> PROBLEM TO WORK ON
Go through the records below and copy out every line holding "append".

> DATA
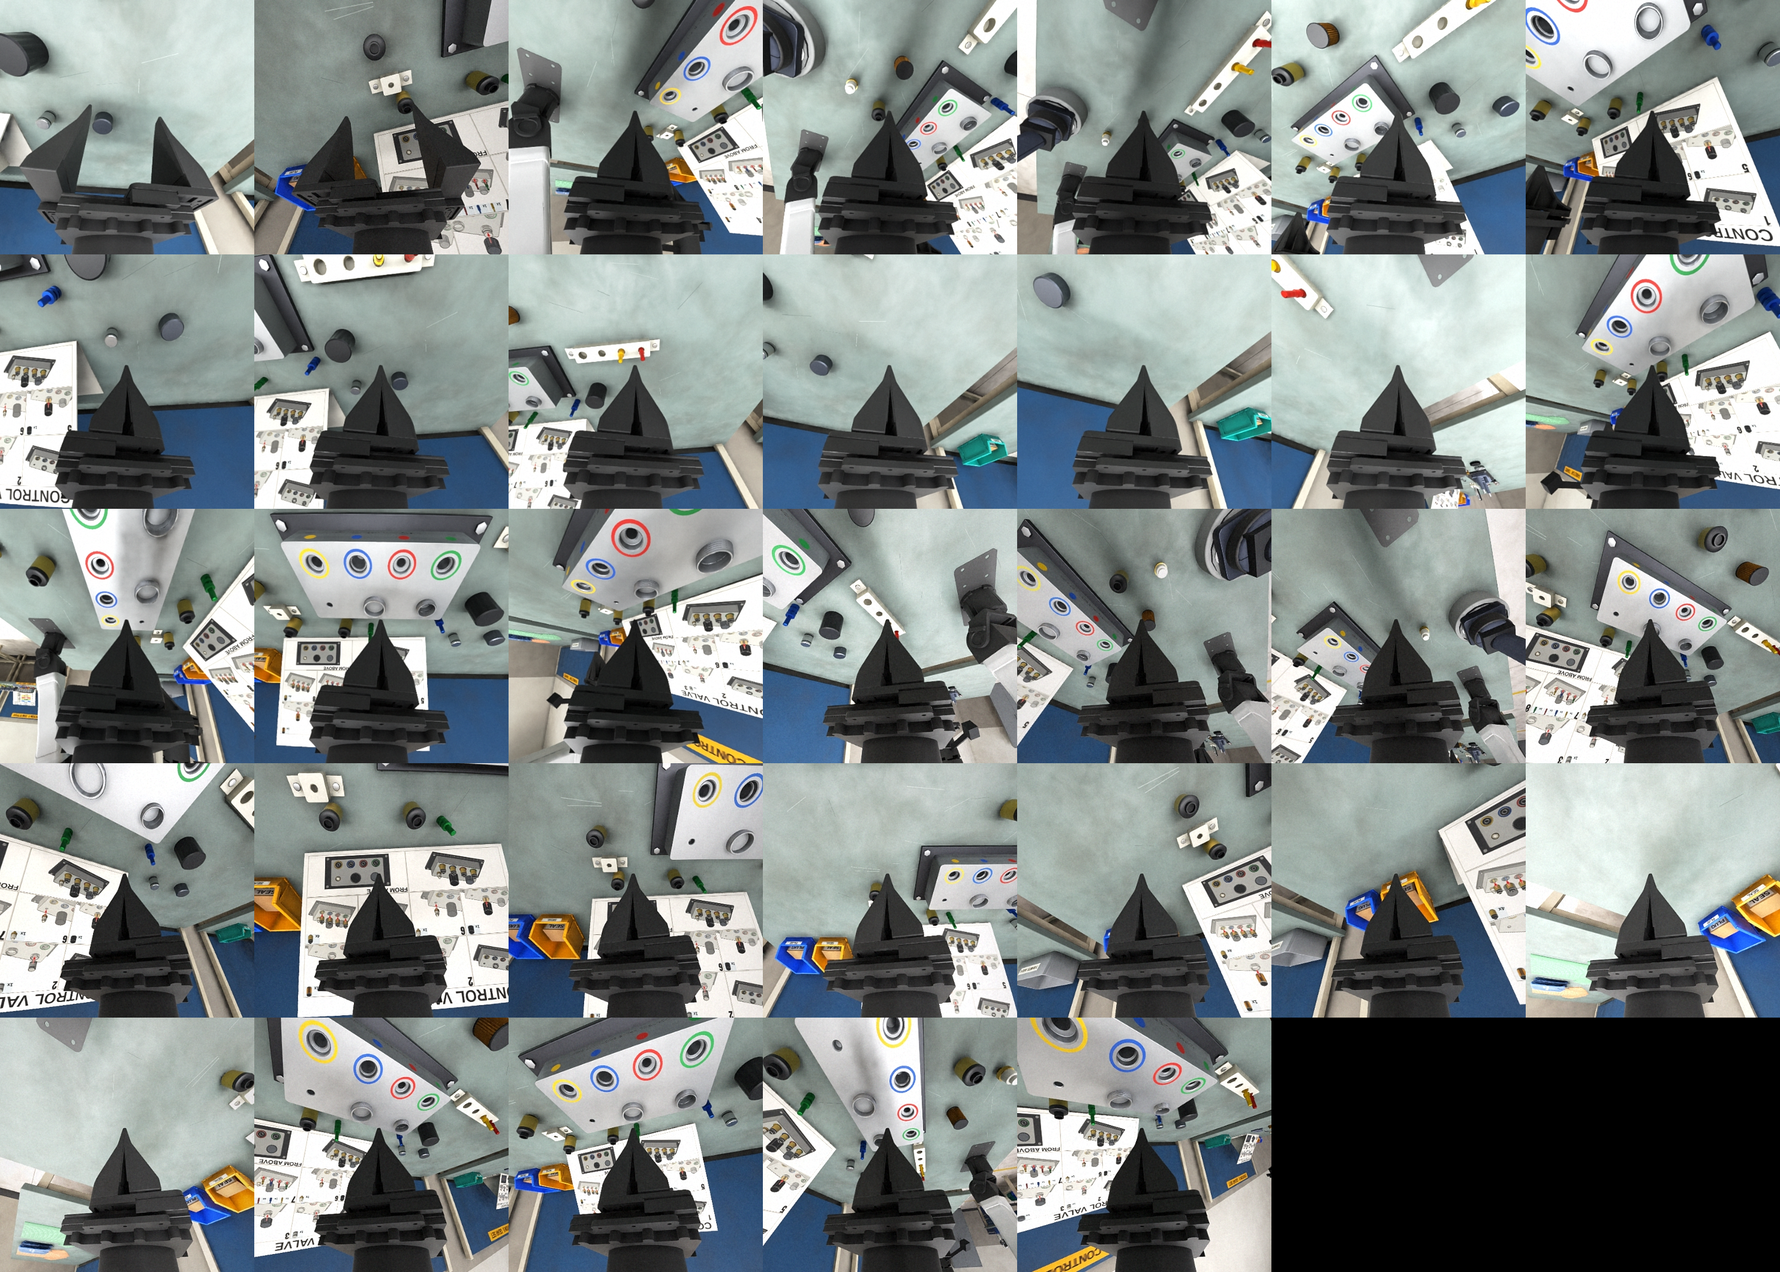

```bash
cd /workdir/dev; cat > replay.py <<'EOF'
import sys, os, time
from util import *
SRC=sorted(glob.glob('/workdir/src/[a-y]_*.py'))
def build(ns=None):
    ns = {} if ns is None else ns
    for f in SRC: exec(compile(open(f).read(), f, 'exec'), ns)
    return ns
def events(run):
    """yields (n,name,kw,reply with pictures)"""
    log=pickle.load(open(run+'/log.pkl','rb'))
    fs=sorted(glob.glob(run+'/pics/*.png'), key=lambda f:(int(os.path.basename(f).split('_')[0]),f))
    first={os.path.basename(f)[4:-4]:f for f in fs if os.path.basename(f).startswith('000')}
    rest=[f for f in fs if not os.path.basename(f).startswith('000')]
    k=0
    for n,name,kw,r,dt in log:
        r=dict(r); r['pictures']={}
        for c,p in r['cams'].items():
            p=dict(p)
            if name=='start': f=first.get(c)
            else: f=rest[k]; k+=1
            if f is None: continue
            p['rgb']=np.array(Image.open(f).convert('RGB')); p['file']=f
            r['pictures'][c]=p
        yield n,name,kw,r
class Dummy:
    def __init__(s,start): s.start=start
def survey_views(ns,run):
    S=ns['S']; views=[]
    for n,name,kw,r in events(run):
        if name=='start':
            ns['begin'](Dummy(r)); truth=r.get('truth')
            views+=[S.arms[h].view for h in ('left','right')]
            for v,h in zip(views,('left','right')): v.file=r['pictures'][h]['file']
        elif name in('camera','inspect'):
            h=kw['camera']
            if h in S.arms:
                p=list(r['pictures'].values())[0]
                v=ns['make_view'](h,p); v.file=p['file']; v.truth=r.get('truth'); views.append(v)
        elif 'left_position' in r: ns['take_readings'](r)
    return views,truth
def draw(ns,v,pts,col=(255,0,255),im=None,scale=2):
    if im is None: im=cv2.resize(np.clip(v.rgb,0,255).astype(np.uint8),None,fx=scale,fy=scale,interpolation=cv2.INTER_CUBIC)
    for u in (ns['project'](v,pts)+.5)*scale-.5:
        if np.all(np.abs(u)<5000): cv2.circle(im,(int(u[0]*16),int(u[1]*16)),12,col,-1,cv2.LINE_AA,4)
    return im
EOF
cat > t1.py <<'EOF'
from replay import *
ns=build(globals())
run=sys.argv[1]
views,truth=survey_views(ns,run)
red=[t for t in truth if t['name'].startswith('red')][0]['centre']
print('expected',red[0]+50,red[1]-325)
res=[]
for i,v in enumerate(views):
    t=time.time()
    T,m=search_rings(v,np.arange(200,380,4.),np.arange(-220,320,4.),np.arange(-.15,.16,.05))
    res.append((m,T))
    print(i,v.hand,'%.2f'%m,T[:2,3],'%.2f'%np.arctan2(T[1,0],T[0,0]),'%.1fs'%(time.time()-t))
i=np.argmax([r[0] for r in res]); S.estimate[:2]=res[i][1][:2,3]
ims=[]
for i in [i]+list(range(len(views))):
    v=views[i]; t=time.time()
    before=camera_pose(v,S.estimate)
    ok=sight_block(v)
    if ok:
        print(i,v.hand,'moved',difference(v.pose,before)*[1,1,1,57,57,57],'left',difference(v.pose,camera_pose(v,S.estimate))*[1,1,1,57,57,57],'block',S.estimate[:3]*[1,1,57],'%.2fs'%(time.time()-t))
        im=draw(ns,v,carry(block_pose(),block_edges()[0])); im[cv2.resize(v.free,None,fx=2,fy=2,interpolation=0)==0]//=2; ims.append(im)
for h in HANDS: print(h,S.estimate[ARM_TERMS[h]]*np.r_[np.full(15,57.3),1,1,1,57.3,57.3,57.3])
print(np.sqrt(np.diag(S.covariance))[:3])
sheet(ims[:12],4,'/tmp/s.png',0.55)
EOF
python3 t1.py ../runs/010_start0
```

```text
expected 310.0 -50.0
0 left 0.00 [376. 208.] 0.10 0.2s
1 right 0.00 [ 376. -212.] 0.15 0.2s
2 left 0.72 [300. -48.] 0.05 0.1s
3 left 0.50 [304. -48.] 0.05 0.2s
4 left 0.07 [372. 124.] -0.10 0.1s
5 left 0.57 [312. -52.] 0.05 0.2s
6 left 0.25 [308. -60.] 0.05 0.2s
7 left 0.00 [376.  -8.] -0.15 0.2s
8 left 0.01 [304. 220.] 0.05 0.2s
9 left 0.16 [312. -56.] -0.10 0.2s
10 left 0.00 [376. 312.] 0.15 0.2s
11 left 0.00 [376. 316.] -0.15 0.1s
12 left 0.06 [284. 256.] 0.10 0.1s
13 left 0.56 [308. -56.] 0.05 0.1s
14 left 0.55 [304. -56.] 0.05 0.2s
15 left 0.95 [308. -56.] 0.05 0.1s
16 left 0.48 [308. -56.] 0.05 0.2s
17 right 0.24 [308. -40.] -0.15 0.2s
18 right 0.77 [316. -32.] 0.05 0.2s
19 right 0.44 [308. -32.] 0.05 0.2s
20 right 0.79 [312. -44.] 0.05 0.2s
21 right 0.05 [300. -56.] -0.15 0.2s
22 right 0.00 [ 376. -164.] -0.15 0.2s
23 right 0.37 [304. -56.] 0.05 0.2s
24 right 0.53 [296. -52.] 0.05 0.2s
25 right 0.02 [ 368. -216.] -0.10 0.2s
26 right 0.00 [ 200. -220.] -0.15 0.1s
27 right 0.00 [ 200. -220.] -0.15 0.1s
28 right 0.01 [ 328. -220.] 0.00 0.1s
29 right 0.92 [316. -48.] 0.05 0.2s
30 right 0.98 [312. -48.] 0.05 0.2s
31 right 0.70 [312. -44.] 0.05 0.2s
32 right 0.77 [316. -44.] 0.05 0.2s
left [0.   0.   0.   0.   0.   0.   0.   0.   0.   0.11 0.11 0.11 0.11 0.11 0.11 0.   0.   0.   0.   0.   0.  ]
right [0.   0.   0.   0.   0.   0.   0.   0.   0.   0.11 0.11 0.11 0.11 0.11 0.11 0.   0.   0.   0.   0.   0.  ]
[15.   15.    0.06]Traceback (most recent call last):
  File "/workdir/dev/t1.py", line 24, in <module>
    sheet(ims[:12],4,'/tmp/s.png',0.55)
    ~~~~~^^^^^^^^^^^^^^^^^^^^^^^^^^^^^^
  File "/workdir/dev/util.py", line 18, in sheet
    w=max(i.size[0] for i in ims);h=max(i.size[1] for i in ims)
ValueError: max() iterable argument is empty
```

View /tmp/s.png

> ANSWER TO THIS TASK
                v=ns['make_view'](h,p); v.file=p['file']; v.truth=r.get('truth'); views.append(v)
    res.append((m,T))
        im=draw(ns,v,carry(block_pose(),block_edges()[0])); im[cv2.resize(v.free,None,fx=2,fy=2,interpolation=0)==0]//=2; ims.append(im)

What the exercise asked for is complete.